Random Forests:  Why They Work and Why That's a Problem (via Zoom)

Abstract: Random forests remain among the most popular off-the-shelf supervised machine learning tools with a well-established track record of predictive accuracy in both regression and classification settings.  Despite their empirical success, a full and satisfying explanation for their success has yet to be put forth. In this talk, we will show that the additional randomness injected into individual trees serves as a form of implicit regularization, making random forests an ideal model in low signal-to-noise ratio (SNR) settings.
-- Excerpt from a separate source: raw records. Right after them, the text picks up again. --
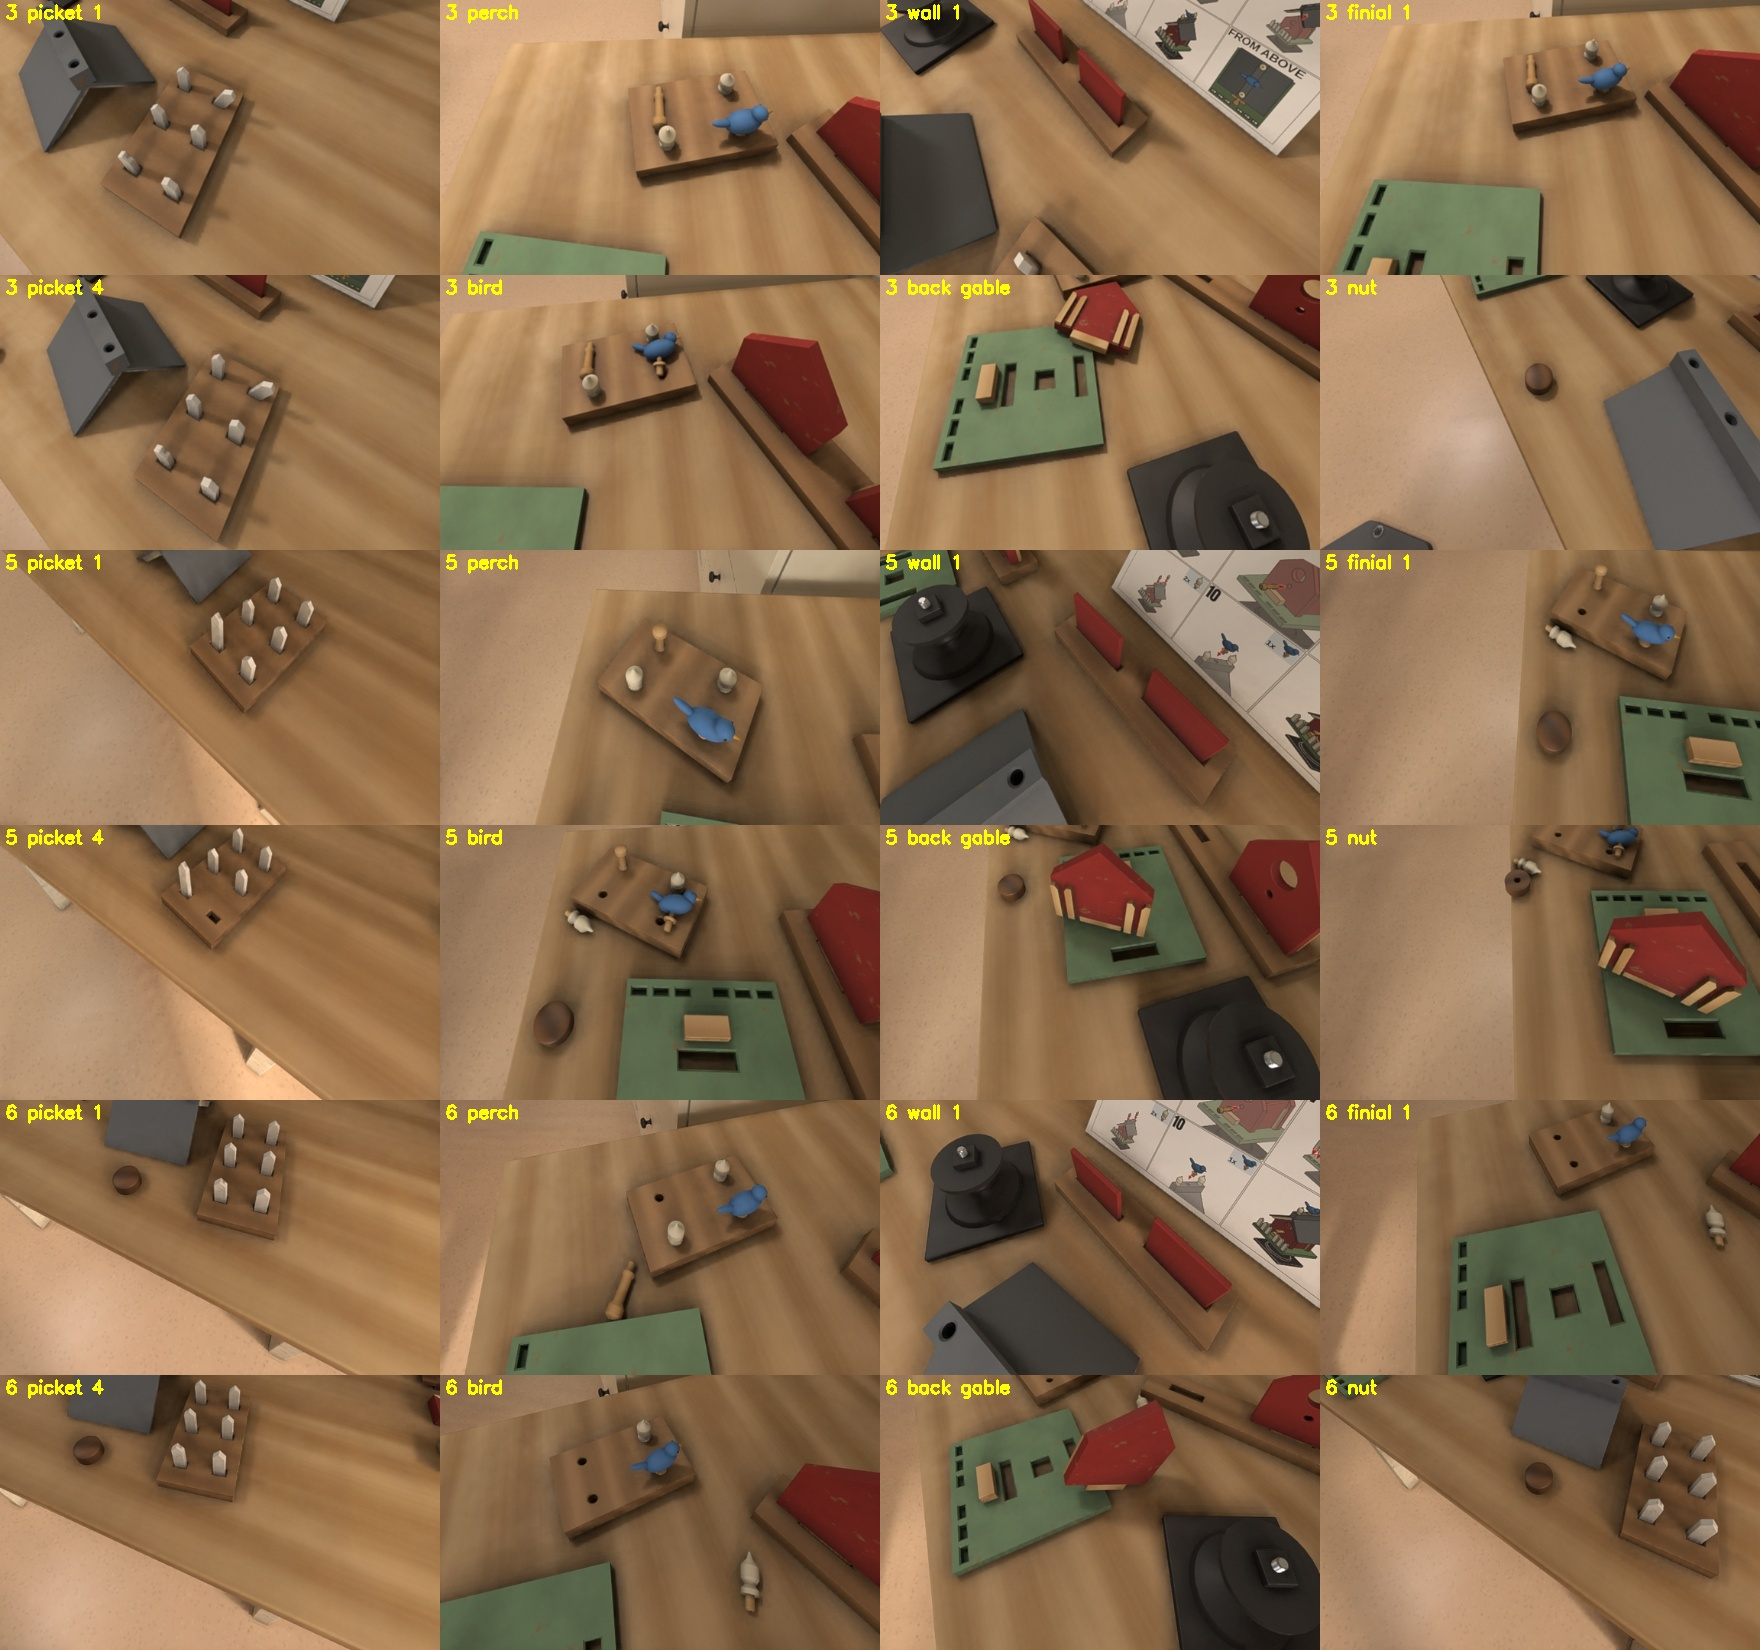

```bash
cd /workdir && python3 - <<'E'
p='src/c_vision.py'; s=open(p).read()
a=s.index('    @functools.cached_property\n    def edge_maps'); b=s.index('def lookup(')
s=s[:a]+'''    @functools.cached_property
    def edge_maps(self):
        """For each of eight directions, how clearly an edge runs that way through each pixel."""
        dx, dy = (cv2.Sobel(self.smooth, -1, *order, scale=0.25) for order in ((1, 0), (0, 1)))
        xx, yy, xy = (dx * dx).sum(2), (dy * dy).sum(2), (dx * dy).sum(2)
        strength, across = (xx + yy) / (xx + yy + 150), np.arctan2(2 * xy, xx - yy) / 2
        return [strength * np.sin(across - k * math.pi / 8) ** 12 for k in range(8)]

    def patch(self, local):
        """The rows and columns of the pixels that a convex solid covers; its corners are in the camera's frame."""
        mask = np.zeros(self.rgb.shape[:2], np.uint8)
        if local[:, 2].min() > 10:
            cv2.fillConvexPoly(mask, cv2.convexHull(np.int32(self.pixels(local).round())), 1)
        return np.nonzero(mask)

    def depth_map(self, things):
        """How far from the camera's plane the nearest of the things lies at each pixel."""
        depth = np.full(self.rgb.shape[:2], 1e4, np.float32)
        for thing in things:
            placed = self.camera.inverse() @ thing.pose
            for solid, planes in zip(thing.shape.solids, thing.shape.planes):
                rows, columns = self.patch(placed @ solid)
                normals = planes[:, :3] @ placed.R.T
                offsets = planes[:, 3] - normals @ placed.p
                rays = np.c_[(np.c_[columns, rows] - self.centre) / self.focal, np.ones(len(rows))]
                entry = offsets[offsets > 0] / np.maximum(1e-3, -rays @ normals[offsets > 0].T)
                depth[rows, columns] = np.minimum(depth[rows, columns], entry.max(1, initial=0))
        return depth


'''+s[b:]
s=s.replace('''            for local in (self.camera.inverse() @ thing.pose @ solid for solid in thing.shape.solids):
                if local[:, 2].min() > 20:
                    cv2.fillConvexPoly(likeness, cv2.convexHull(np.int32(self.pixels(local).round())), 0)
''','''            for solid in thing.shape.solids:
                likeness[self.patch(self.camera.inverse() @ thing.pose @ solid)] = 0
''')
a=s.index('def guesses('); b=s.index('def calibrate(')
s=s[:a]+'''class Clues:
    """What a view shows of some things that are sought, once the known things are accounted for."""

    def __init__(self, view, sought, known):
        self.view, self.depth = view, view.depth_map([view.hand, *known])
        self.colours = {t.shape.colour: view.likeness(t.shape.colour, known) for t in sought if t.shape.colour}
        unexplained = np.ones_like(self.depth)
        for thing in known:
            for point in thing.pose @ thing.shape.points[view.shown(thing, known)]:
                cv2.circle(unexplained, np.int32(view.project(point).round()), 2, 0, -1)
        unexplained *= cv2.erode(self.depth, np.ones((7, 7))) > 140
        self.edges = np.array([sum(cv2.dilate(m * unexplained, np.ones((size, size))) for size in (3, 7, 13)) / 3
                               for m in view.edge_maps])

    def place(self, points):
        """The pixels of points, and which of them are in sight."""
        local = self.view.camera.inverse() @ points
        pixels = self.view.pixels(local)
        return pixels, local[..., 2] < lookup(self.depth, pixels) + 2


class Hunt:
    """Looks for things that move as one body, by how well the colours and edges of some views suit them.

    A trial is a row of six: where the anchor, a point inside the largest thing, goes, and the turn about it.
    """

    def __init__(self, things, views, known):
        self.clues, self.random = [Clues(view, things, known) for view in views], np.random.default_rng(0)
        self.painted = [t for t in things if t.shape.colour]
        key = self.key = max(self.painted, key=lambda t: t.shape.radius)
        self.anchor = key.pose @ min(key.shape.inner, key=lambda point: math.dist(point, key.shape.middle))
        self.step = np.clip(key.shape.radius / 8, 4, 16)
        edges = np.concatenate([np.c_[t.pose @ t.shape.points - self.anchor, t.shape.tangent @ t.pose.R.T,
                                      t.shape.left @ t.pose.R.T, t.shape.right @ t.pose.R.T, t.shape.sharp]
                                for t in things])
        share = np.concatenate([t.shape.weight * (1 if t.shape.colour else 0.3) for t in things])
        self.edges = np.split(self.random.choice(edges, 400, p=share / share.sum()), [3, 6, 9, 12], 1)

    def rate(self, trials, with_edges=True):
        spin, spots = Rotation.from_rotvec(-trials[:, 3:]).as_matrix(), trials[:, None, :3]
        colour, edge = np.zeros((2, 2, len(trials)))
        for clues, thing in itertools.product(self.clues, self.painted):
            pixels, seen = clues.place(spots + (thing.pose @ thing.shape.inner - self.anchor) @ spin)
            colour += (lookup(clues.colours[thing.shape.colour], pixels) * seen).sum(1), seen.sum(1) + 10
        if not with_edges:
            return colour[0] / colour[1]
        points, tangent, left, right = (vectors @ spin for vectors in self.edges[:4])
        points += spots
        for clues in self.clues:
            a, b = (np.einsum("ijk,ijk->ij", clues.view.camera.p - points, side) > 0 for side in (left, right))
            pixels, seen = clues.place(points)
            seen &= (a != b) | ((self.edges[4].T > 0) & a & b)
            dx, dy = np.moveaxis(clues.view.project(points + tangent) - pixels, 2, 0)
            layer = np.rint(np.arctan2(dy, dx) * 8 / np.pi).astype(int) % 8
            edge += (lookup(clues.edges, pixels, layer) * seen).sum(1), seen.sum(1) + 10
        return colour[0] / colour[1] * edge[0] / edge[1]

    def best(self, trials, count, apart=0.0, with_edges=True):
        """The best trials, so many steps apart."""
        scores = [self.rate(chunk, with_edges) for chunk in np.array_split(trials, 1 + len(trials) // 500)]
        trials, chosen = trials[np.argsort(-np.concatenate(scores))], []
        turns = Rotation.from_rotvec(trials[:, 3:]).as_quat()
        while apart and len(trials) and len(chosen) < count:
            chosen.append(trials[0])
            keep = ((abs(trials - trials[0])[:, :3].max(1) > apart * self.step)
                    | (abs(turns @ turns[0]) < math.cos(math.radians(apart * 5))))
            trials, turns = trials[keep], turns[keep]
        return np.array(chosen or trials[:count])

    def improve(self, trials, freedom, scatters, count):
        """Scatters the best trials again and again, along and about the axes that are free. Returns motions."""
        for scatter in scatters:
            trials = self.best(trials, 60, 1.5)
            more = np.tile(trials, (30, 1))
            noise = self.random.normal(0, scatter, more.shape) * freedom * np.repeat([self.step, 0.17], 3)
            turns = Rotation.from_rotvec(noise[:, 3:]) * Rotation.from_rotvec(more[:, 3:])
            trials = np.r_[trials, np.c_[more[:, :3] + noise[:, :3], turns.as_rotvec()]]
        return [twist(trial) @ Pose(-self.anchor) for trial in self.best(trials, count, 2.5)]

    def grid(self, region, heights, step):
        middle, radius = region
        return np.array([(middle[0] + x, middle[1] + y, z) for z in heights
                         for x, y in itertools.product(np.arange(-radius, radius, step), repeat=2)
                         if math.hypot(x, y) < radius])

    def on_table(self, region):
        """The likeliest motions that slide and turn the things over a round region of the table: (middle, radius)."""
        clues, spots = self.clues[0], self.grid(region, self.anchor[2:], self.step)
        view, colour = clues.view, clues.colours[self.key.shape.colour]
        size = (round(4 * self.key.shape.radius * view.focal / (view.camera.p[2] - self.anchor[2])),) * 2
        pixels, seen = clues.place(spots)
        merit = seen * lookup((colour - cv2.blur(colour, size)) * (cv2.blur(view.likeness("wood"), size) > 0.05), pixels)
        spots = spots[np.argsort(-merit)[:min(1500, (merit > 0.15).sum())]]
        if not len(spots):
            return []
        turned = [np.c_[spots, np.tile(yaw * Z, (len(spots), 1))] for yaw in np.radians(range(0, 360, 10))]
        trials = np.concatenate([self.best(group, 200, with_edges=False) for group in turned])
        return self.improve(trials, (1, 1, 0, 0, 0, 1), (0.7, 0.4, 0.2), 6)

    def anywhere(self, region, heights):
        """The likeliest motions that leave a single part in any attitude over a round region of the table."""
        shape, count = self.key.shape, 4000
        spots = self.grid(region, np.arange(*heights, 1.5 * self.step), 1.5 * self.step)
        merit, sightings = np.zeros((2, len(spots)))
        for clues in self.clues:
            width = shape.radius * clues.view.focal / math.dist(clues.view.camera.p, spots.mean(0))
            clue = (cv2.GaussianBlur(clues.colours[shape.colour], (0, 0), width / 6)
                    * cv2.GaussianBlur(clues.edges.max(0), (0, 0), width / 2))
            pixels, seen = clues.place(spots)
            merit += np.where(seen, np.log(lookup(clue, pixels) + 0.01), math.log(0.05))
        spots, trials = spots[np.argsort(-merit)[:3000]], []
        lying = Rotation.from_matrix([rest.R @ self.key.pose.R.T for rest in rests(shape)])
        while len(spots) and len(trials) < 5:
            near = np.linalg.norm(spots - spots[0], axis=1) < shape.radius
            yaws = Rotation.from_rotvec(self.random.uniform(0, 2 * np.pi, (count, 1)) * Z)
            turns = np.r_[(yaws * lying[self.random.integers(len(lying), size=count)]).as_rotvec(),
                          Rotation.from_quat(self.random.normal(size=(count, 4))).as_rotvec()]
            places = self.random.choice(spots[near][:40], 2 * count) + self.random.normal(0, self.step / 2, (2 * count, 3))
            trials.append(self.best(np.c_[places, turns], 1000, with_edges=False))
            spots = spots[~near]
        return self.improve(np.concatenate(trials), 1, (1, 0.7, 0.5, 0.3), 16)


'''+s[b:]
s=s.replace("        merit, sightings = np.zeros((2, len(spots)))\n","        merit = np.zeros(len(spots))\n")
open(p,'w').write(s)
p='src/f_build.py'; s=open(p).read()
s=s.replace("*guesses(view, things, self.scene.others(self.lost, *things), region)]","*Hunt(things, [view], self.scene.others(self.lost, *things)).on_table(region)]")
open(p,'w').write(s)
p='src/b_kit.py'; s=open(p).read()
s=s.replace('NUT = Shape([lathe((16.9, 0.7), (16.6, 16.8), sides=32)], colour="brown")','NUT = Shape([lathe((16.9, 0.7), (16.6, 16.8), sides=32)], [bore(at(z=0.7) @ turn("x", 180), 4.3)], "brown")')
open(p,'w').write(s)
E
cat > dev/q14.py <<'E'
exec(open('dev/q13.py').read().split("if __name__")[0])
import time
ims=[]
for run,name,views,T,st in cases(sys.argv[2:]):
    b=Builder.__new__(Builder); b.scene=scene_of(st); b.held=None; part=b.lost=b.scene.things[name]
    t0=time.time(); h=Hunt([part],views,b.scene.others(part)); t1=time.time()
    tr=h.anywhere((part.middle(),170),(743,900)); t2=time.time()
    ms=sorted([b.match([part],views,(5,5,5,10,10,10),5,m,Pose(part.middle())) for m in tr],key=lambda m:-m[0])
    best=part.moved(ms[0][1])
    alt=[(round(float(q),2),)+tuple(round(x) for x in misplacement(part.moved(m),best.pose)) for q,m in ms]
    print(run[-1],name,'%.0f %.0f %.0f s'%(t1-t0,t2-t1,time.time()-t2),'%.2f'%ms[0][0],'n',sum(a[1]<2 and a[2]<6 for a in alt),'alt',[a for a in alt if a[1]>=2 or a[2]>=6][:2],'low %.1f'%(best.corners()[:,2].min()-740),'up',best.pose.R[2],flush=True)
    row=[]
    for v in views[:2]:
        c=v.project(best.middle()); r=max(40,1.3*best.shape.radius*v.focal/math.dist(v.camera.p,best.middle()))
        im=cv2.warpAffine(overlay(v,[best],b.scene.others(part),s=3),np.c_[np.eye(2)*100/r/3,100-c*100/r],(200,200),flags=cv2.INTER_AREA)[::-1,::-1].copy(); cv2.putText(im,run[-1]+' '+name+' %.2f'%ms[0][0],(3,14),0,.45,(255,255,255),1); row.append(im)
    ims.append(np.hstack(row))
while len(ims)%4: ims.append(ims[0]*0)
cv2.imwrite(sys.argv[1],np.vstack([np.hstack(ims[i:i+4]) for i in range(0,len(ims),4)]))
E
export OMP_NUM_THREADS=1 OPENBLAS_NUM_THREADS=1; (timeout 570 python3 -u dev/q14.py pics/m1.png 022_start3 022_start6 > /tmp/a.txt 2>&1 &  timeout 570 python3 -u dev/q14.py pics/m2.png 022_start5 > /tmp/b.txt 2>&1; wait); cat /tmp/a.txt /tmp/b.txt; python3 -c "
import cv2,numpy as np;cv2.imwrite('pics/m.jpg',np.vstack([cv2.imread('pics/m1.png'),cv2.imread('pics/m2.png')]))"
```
From a model-complexity perspective, this means that the mtry parameter in random forests serves much the same purpose as the shrinkage penalty in explicit regularization procedures like the lasso.  Realizing this, we demonstrate that alternative forms of randomness can provide similarly beneficial stabilization.  In particular, we show that augmenting the feature space with additional features consisting of only random noise can substantially improve the predictive accuracy of the model.  This surprising fact has been largely overlooked in the statistics community, but has crucial implications for thinking about how to objectively define and measure variable importance.  Numerous demonstrations on both real and synthetic data are provided.

Bio: Lucas Mentch is an Assistant Professor in the Department of Statistics at the University of Pittsburgh.  He obtained his PhD in statistics from Cornell University in 2015 and spent the 2015-2016 academic year as a visiting researcher at the Statistics and Applied Mathematical Sciences Institute (SAMSI) working on problems in statistics and forensic science.  His primary research area is at the intersection of machine learning and classical statistical inference and he has worked in a number of applied areas including law, policing, forensic science, sports, biomedicine, and sleep-related science.